Durante un tiempo se transformó en un radiador de tristeza, soledad, fracaso y desolación. En sus estanterías, Simone de Beauvoir y Marguerite Yourcenar reemplazaron a Agatha Cristie y Paulo Coelho. Nadie quería estar con ella ni aguantarle los interminables llantos y mucho menos su madre, por lo que se tuvo que ir a vivir sola. Aunque en realidad, más que irse a vivir sola, se instaló y vivió intermitentemente en mi casa y en la de su mejor amiga, con los consabidos y esperables inconvenientes.
Pero un día en casa teníamos fernet y zapatos nuevos, así que tuvimos que salir a bailar. Y unas semanas después Mariela se estaba maquillando y probando aros. Y entonces llegó la dieta y el gimnasio y el celular de Mariela se llenó de nombres masculinos. Y de golpe estábamos en Brasil bailando en la playa en medio de nudistas y divirtiéndonos como nunca antes.
Y Mariela ya no tenía miedo de que la encontraran en facebook sus viejas amistades y retomó psicología y, por supuesto, hizo un curso de italiano.

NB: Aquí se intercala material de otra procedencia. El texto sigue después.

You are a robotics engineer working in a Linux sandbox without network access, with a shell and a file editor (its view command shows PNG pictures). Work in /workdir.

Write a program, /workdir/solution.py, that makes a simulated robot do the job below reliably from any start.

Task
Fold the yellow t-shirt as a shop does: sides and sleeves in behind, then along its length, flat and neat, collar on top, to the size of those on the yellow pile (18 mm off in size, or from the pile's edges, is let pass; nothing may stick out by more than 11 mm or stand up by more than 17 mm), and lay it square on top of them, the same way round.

Y por fin llegó la noche de gloria, cuando salimos un Sábado a tomar algo y lo vimos a Juan Pablo tomando cerveza en un bar con un par de amigos con la mitad del cabello que tenía antes y con una cara de orto que volteaba. Y apenas el Lunes, Mariela descubrió que Juan Pablo la había agregado al facebook. Y apenas el martes, ya estaban chateando por el msn.
Y Mariela se enteró por Juan Pablo que Laura era caprichosa, inútil, llorona, adicta a los antidepresivos y que cada dos meses tenía un embarazo psicológico.
Un mes después de chats y mensajes, Mariela y Juan Pablo se juntaron a coger en un hotel. Él le dijo que le gustaría verla seguido, de vez en cuando, tipo huesito. Y ella le dijo que no tenía drama, pero nunca más se juntó con él a pesar de que Juan Pablo la invitó incluso a un fin de semana solos en las sierras.
Y entonces Mariela se dió cuenta que le daba lo mismo ver o no ver a Juan Pablo mientras él la llamaba 3 veces por día y se transformó en un radiador de alegría, triunfo, felicidad y éxito. Y hasta se le pararon un poco más las tetas.
Y uno de los que le miró las tetas fue Javier, un gringo de 30 años dueño de una concesionaria que juega al paddle todas las noches y que anoche le regaló a Mariela un anillo de plata y 86 rosas, “una por cada día que llevan juntos” (puajjjj!!).
Y yo necesitaba escribir todo ésto porque hoy al mediodía, mientras Mariela me provocaba náuseas contándome todas las frases románticas que le dice Javier, me dijo: “¿Sabés que pienso? Que si el Javi se hiciera un corte militar en vez de andar con los pelos así sueltos le quedaría mucho más cheto.”
Sí, estoy por comprar un bat de béisbol para molerla a palazos.